Explorable experiences that merge storytelling and worldbuilding with visual display, interactive design, environmental graphics, architecture, and digital technology are redefining design for brand activations, exhibitions, events, and pop-ups. Graduating Spatial Experience Design BFA students create impactful experiences that tell brand stories, advocate causes, or improve learning/life activities. The two-year capstone project culminates as students develop their design voice through research, concept design, advanced visualization, and physical construction, ultimately fabricating their inspiring design in a public space, informed by industry interviews and their unique storytelling approach.

Goodman Center - Lobby

The Textile/Surface Design program equips students with the aesthetic, intellectual, analytical, and technological tools needed to become innovative textile designers. By exploring painting, weaving, screen printing, and other handcrafted techniques, students develop an understanding of materiality and process, while also integrating digital tools and emerging technologies into their work.
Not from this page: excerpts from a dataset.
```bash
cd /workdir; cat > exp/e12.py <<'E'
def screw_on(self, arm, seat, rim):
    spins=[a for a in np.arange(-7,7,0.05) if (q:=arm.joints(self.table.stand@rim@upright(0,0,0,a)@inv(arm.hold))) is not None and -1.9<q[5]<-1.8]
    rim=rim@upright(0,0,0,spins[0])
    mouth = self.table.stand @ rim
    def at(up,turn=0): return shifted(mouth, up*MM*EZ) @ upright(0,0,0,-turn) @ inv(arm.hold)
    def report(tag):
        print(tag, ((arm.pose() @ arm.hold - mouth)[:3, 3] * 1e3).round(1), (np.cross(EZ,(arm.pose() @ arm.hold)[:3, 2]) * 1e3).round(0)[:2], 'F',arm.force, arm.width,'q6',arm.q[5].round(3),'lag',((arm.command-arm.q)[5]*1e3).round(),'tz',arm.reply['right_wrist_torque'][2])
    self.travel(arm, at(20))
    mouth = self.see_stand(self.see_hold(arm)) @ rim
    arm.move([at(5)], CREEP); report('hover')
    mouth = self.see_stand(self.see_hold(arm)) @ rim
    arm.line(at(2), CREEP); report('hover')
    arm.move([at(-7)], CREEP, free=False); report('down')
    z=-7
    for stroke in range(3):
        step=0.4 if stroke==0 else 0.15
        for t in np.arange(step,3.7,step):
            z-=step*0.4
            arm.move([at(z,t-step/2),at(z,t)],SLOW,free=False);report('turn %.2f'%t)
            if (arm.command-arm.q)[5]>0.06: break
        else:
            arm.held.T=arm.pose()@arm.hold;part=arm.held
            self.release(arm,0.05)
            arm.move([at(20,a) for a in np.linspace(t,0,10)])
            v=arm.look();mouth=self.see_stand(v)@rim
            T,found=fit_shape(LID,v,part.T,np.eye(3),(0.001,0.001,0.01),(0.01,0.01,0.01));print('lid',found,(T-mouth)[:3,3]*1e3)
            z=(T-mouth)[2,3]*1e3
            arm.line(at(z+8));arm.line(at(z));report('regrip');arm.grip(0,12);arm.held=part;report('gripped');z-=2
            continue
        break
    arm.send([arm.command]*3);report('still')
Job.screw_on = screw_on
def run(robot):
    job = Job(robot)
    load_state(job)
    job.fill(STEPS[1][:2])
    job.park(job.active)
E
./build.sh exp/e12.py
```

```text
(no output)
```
They acquire essential expertise in design principles and methods, allowing them to translate their ideas into tangible creations. By researching historical and contemporary sources for inspiration, students cultivate their artistic style through exploration and experimentation. Their work highlights their creativity, technical expertise, and market awareness, demonstrating how these emerging designers push the boundaries of textile design.

Pomerantz Center

The Toy Design BFA focuses on hard toy, soft toy, toy conceptualization, and storybook design. The exhibition work emphasizes imagination as a tool for development, promoting healthy, active, and playful lifestyles. By trusting their abilities, children build critical-thinking skills that support positive life choices. Students create open-ended toys and games for exploration, growth, and connection to nature. Their illustrated storybooks highlight the power of creativity, often using imagination to solve real-world problems, and to address community and cultural heritage while engaging children with special needs in meaningful and inclusive ways.